从小习惯这种场合的赤司征十郎应对得体,面对再狡诈的商人和记者都滴水不漏,却又让他们若有所得、满意而归。
应付之余,赤司征十郎看到白鸟弥快被这些成年人挤到后面去了,那张刚才还阳光灿烂的脸看起来有些生气。
好像有点不开心了。
赤司征十郎立刻婉拒前来搭话的人,带着白鸟弥去了茶点区,条桌上摆放着精致的自助点心,也有人在附近,但是点心基本没被动过。
到了这里,识相的人就不会来打扰他们。
“抱歉,你不喜欢这种场合吗?”赤司征十郎松开手,端起一口大小的柠檬挞递给白鸟弥。
“不,我还挺喜欢的,我之前遇到的说话都很好听。”白鸟弥才不在乎吃几口东西会不会影响礼服效果,他就着赤司征十郎的手嗷呜一口吃下,抬起眼控诉地看着他,“但是刚才那些人都在和前辈说话,连前辈也忽视我了。”
这一批都是来找赤司征十郎的,显然是对森氏会社没什么了解。
“明明前辈看起来根本不想搭理他们,为什么还要和他们交流?”
“我表现出不悦了?”赤司征十郎开始担心自己的面部表情管理,是太久没有参加宴会,自己退步了吗?
白鸟弥回他:“听到好听的话应该很开心才是,可是前辈一直没什么表情,还不如现在呢。”
“在这里大家都会说差不多的场面话,没什么真心,我也不会在意。”
白鸟弥若有所思地看着他,忽然说道:“前辈的头发很好看哦!”
“这不是场面话,”他拈起自己的一撮白发,有些羡慕地说,“白色头发的人好像很多,算上我这里已经有三个人了,还是前辈的红头发独特显眼,全场唯一!”
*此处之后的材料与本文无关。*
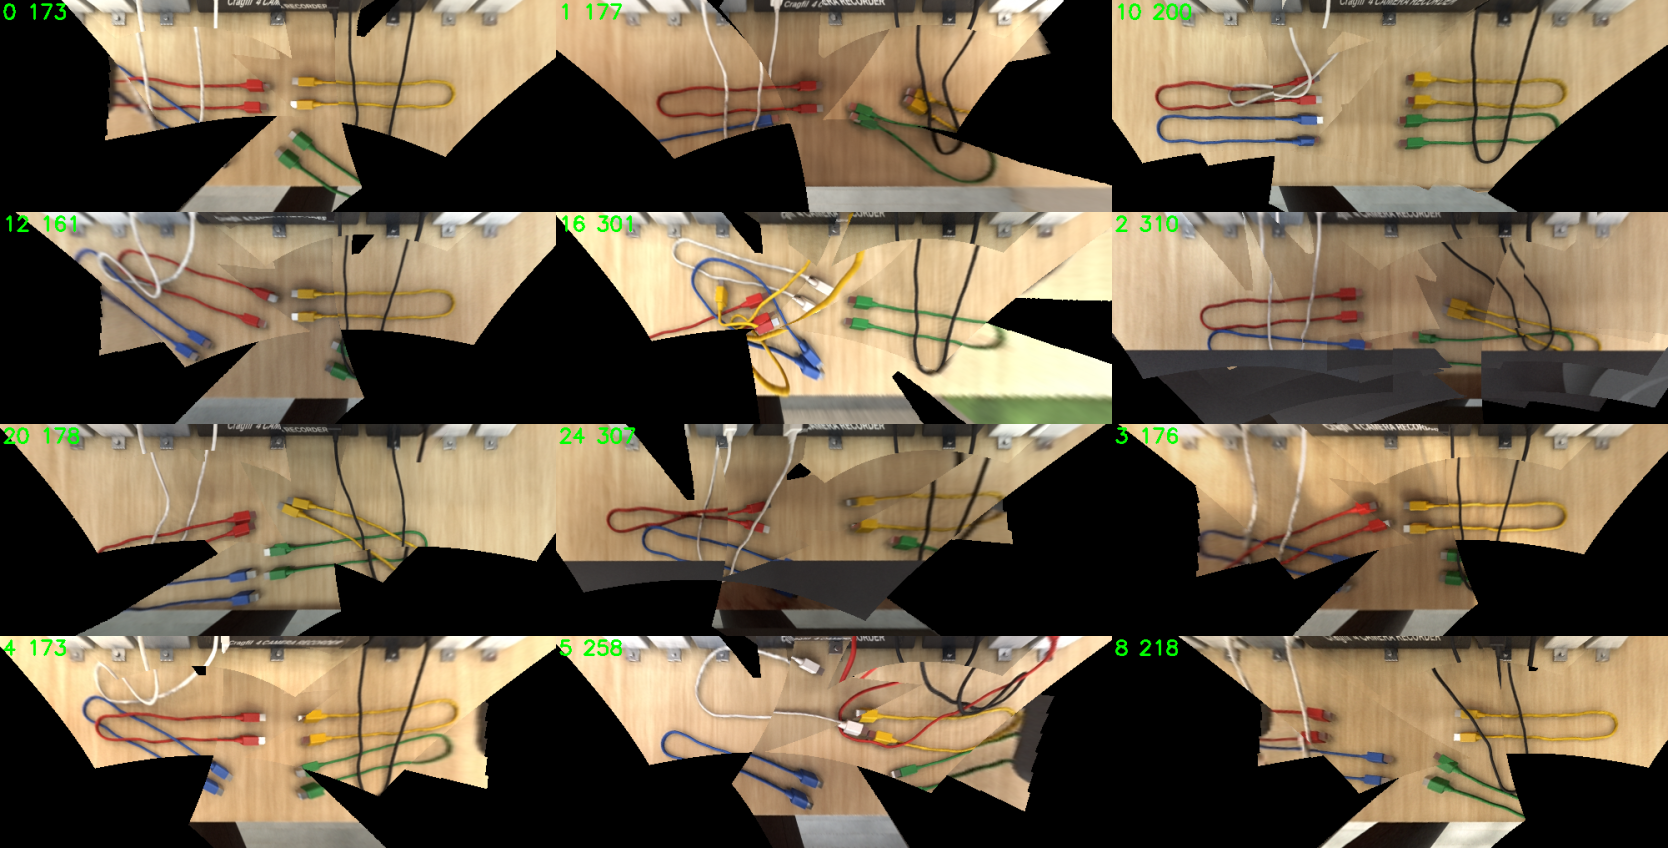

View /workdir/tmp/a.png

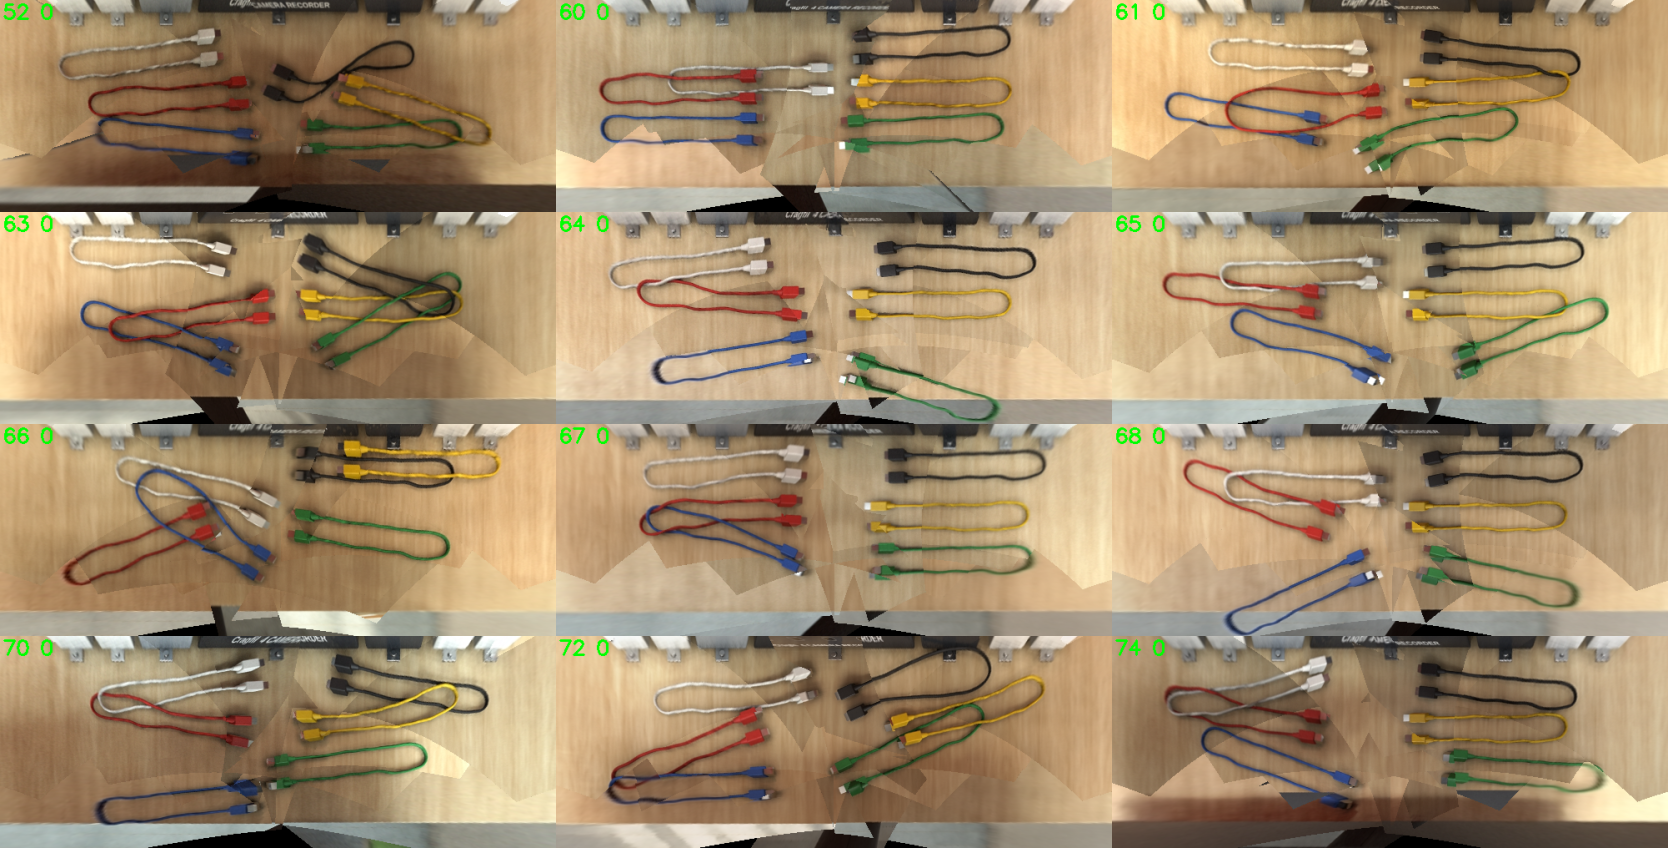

他、刚才的条野采菊,还有远处一位不知名的宾客都是白发。
赤司征十郎微怔,微笑起来,目光更加柔和:“谢谢夸赞,这是从母亲那里继承的发色。白鸟今天很可——很酷,我进来一眼就看到你了,这也不是场面话。”
他彬彬有礼道:“很抱歉刚才忽视你了,作为补偿,能允许我帮你介绍这些人吗?”
白鸟弥眼睛亮晶晶:“有八卦听吗?”
他对人没什么兴趣,但是想听故事。
“啊……”赤司征十郎迟疑片刻,还是点了点头。
“那先说说那个白头发的吧。”白鸟弥指着远处白发红眼的男人说,那人看起来有点身份,也有很多人围着他打转。
赤司征十郎看了一眼,心说,小学弟选的真准,这个人的确有点可说的。
“那是鹰宫家的现任家主,旧姓涩泽。鹰宫家也是个厉害的大家族,不过近些年一直在凋零,鹰宫小姐对家族事务没兴趣,就与外人结婚,让对方入赘,处理家族产业。”
“鹰宫?”
“对,他就是鹰宫真树君的父亲。”
“诶,发色眸色不一样呢,不过脸确实有点像。”白鸟弥张望四周,“那鹰宫真树也来了吗?”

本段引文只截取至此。